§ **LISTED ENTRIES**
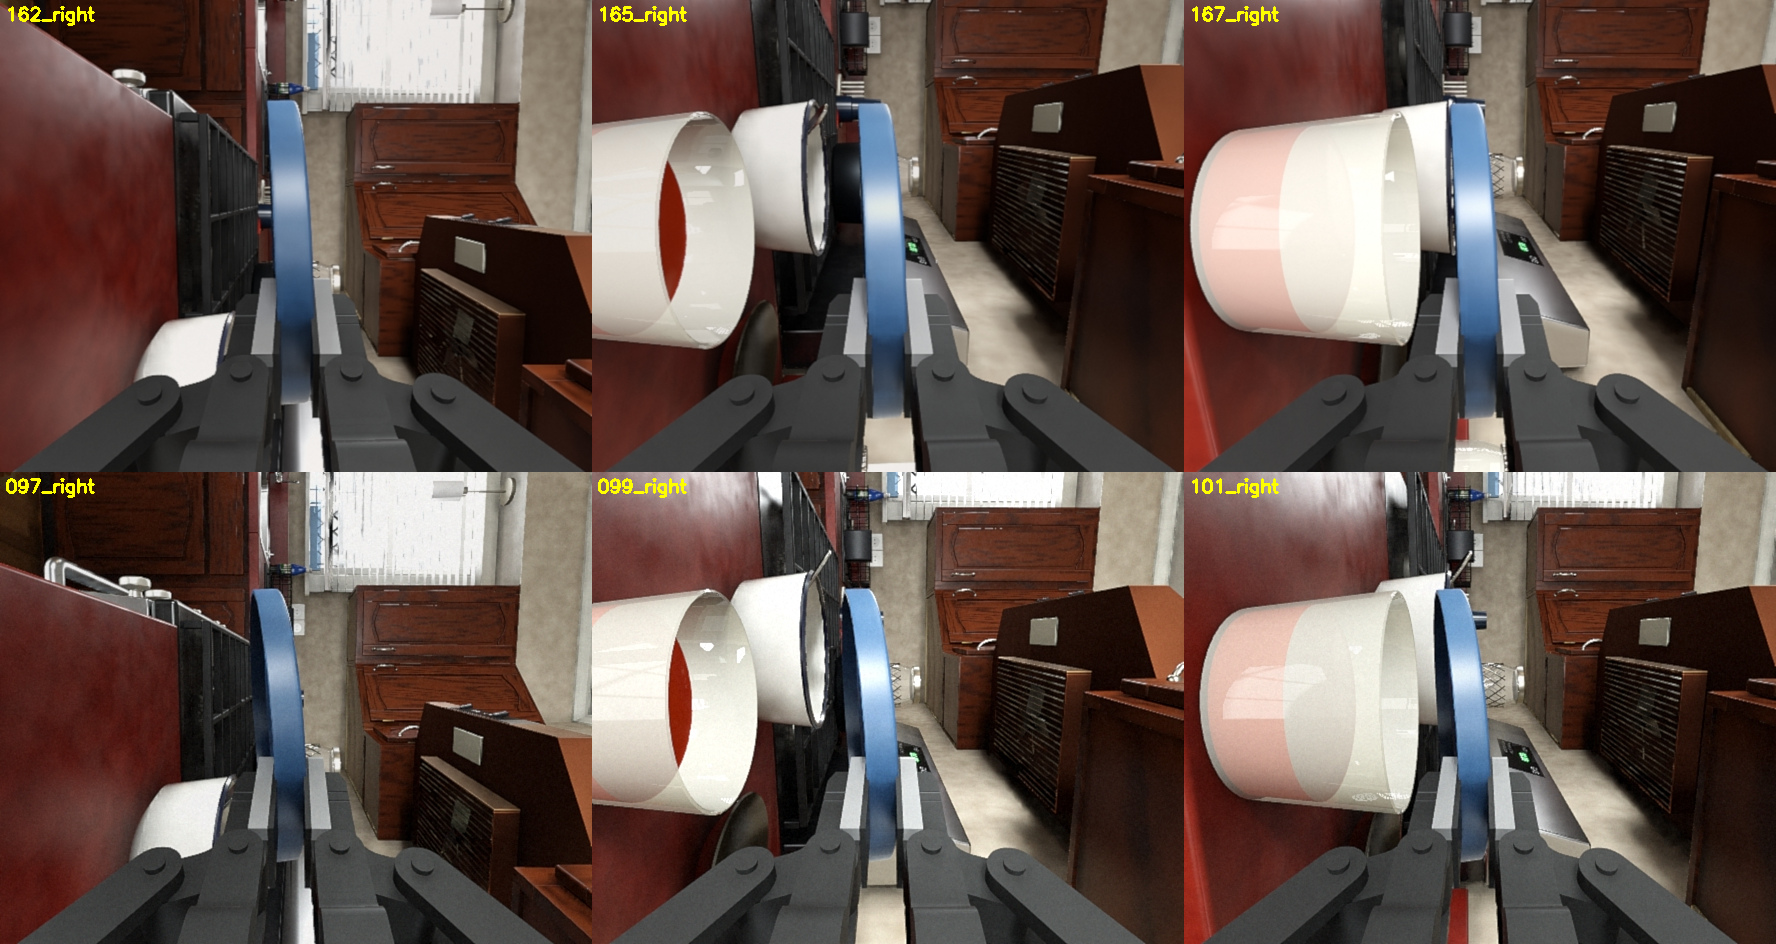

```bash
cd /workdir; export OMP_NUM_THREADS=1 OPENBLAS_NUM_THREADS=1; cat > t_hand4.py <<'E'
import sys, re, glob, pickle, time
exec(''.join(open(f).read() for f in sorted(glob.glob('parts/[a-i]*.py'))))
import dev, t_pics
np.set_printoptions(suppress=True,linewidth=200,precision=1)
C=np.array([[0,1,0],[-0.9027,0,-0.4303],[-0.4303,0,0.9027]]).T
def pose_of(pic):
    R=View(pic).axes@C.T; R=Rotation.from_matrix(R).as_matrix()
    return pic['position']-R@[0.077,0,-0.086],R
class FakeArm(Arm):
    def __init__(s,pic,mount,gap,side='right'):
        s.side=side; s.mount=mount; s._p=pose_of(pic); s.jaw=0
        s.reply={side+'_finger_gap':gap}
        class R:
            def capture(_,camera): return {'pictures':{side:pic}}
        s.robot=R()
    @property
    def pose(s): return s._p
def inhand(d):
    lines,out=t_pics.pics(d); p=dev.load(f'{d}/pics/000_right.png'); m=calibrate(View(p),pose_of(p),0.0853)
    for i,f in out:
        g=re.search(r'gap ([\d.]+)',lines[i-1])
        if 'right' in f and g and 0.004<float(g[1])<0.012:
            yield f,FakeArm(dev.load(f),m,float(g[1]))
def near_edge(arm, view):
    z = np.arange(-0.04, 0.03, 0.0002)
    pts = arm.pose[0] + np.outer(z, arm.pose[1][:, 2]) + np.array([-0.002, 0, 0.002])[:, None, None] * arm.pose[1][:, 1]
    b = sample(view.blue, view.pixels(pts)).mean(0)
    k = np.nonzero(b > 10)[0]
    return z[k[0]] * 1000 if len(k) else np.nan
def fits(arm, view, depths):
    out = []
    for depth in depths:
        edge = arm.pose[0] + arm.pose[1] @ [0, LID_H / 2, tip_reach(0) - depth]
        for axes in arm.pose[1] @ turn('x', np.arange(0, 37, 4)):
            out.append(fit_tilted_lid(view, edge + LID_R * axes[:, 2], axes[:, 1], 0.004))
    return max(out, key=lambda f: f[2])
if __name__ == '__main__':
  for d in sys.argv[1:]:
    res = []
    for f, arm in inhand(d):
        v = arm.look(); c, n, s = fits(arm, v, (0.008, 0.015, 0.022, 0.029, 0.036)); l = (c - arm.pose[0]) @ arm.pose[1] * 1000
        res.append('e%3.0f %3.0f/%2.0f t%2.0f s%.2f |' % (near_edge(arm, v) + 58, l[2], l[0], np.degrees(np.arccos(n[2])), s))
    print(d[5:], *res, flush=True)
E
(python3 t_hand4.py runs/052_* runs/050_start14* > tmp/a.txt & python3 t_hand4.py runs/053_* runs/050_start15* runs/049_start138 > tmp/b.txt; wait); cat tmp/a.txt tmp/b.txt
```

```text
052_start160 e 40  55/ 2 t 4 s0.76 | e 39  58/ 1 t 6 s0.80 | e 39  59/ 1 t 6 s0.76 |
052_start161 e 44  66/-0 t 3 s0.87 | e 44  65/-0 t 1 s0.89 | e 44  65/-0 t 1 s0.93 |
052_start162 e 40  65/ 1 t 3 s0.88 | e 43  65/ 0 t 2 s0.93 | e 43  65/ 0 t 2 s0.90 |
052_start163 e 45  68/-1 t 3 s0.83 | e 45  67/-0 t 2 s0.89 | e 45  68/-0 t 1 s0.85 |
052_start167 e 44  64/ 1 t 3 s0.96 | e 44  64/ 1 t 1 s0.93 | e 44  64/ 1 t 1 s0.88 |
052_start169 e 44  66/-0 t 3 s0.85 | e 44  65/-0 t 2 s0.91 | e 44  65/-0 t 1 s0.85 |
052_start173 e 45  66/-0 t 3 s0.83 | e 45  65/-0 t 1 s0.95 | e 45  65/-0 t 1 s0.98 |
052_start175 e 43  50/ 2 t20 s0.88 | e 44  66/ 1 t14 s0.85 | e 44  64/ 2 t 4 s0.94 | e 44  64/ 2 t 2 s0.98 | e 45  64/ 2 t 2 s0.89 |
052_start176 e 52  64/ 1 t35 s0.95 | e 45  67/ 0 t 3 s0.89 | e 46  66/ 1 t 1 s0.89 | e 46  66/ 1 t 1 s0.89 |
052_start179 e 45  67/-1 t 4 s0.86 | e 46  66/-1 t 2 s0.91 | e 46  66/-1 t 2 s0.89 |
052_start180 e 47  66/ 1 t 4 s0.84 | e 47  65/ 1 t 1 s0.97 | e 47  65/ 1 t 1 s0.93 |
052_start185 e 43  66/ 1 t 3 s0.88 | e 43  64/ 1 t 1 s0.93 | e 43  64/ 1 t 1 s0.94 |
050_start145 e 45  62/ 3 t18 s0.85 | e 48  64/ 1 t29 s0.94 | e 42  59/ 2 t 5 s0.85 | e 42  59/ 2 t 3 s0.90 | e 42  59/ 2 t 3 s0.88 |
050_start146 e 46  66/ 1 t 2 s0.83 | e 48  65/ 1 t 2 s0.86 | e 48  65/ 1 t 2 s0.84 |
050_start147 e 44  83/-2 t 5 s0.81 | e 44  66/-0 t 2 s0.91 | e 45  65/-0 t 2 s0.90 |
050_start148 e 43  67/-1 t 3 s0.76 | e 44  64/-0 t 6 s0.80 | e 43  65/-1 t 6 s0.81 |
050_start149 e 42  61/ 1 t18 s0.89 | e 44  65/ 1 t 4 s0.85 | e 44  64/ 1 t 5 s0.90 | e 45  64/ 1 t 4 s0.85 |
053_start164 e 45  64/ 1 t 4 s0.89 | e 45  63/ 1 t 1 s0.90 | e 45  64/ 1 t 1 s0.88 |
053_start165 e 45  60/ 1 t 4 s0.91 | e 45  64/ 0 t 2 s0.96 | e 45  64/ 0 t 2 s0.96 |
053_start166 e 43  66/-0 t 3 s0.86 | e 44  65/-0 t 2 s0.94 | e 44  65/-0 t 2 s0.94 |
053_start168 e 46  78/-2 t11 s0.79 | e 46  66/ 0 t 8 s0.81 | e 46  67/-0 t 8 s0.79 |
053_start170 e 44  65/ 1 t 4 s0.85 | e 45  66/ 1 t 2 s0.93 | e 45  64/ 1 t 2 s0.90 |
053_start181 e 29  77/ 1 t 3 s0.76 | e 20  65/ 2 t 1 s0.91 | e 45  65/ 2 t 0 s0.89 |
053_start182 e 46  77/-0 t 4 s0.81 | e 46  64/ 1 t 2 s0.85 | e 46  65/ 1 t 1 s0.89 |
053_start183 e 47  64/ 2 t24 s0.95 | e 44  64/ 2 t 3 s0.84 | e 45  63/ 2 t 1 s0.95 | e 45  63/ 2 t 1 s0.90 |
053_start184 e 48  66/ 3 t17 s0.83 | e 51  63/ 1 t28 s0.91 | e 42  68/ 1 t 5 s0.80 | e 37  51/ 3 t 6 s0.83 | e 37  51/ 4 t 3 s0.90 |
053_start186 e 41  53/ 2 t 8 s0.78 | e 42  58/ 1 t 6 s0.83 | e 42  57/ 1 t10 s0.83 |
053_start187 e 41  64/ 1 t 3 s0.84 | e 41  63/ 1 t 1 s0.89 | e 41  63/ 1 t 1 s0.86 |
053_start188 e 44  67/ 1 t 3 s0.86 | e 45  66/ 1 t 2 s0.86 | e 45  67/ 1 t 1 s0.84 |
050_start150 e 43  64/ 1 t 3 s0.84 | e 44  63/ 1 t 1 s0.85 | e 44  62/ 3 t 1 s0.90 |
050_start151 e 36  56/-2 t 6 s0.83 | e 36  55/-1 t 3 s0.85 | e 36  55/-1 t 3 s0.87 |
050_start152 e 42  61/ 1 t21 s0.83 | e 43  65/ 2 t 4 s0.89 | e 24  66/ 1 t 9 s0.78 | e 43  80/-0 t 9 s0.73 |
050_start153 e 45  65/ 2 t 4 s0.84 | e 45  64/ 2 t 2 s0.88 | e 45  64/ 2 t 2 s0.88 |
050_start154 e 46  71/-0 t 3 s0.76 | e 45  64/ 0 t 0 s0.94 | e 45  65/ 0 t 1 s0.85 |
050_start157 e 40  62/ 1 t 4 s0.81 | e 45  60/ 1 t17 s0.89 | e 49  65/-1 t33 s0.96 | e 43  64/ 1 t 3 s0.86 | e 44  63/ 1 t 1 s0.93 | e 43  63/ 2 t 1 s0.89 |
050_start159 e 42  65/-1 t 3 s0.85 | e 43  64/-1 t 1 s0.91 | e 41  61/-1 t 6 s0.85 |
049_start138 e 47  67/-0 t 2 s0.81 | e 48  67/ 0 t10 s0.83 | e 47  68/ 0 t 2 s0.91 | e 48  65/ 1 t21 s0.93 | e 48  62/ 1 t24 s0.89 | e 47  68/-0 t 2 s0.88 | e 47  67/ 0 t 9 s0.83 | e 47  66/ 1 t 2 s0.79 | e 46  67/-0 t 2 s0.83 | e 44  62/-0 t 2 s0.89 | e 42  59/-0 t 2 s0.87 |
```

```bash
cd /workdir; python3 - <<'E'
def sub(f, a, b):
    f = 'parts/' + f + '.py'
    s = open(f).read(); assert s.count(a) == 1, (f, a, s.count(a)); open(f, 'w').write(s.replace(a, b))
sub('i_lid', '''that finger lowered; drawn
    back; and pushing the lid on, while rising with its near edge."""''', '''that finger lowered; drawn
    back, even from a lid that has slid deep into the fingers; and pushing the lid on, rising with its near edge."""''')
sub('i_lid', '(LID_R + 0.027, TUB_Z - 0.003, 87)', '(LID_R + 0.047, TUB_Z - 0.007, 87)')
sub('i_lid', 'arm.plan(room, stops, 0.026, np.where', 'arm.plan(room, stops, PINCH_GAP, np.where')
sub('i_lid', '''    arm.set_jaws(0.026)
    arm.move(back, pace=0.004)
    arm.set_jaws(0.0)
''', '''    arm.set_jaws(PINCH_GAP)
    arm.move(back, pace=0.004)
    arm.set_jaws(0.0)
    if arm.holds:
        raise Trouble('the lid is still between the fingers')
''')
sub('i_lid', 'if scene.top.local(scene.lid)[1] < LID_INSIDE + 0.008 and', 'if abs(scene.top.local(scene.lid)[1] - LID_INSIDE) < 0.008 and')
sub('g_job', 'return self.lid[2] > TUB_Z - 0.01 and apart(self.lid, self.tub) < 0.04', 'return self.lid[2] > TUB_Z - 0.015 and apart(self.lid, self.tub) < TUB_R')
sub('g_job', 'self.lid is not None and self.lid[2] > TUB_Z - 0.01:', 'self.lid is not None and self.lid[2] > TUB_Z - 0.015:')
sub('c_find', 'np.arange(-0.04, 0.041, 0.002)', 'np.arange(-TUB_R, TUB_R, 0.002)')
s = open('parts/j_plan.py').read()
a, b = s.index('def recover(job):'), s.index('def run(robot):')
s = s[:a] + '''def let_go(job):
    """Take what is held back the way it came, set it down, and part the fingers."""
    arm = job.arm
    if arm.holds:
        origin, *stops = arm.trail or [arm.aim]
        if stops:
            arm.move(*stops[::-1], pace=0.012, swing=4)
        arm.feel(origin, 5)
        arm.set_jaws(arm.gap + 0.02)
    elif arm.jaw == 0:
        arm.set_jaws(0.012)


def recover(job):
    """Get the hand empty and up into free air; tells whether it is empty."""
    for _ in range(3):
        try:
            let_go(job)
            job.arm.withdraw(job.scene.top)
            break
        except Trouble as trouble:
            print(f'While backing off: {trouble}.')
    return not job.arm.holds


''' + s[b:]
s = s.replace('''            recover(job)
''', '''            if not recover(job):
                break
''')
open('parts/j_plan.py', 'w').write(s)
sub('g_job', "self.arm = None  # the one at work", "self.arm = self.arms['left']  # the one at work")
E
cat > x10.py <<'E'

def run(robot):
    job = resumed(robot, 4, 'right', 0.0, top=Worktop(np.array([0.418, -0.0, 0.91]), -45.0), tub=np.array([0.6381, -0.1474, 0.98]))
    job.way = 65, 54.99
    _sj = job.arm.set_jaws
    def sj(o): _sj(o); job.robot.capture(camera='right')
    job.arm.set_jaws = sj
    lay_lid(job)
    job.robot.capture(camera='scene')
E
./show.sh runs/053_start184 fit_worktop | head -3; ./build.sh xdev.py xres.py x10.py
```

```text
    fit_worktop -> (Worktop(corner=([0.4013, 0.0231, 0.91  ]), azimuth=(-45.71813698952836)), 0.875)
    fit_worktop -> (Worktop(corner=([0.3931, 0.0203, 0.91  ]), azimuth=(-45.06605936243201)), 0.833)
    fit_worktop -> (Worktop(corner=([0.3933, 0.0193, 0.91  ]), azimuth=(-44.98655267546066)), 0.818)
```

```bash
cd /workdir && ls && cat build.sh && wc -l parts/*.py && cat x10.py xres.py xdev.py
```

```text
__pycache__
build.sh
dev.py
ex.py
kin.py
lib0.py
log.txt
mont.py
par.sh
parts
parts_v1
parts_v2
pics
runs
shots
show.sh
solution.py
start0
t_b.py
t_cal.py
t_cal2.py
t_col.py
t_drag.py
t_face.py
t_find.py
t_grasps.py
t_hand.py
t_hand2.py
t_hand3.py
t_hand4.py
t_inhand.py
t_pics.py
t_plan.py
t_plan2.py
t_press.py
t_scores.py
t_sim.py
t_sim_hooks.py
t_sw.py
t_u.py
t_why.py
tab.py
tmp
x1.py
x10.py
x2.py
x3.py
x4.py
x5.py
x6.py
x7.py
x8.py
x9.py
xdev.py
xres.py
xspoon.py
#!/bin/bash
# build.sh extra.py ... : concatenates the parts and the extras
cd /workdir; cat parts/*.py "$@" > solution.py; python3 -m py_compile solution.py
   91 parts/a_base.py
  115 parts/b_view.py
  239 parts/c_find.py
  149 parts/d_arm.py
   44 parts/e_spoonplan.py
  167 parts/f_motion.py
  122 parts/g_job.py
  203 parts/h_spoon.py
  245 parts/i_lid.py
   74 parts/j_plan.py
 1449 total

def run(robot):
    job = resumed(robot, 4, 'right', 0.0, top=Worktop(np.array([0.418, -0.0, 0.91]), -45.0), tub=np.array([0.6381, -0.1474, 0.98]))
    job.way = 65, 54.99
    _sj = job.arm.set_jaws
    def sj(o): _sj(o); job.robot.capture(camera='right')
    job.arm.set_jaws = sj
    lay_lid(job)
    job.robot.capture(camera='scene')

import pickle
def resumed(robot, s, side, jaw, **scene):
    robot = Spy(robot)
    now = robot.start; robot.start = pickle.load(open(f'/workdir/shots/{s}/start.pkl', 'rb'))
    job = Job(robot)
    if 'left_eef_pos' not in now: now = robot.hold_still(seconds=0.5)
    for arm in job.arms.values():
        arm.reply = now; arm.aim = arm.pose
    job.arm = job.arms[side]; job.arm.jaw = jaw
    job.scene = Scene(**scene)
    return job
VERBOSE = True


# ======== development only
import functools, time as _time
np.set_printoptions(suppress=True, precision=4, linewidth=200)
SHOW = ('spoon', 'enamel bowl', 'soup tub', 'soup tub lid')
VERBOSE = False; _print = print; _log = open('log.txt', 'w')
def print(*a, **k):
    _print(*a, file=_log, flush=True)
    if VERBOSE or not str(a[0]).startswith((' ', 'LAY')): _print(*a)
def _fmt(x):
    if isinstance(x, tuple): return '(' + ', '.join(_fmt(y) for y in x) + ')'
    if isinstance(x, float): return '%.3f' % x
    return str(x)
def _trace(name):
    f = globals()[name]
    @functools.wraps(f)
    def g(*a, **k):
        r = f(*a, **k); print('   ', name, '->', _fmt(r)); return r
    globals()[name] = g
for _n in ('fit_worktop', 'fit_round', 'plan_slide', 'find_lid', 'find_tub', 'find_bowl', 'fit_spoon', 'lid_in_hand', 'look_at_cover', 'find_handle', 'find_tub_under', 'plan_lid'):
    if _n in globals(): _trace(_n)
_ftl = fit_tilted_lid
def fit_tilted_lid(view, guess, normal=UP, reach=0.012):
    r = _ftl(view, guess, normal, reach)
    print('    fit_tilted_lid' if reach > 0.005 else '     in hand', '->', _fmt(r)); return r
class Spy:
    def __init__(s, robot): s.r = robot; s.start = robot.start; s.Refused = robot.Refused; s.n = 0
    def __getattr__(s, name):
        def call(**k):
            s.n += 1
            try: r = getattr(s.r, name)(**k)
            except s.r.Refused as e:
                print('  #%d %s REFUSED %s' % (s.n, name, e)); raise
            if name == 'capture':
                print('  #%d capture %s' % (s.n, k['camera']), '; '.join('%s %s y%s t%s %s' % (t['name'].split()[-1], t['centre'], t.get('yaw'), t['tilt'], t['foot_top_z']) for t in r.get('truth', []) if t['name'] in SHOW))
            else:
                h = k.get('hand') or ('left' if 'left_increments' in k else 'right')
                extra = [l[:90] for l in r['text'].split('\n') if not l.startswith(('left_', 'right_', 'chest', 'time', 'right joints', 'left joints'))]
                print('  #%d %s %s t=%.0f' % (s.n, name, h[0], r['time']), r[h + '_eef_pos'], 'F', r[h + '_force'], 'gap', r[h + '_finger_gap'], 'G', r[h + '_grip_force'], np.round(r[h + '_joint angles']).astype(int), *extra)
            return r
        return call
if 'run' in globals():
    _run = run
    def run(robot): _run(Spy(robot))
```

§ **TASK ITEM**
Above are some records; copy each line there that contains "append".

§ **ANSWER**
            out.append(fit_tilted_lid(view, edge + LID_R * axes[:, 2], axes[:, 1], 0.004))
        res.append('e%3.0f %3.0f/%2.0f t%2.0f s%.2f |' % (near_edge(arm, v) + 58, l[2], l[0], np.degrees(np.arccos(n[2])), s))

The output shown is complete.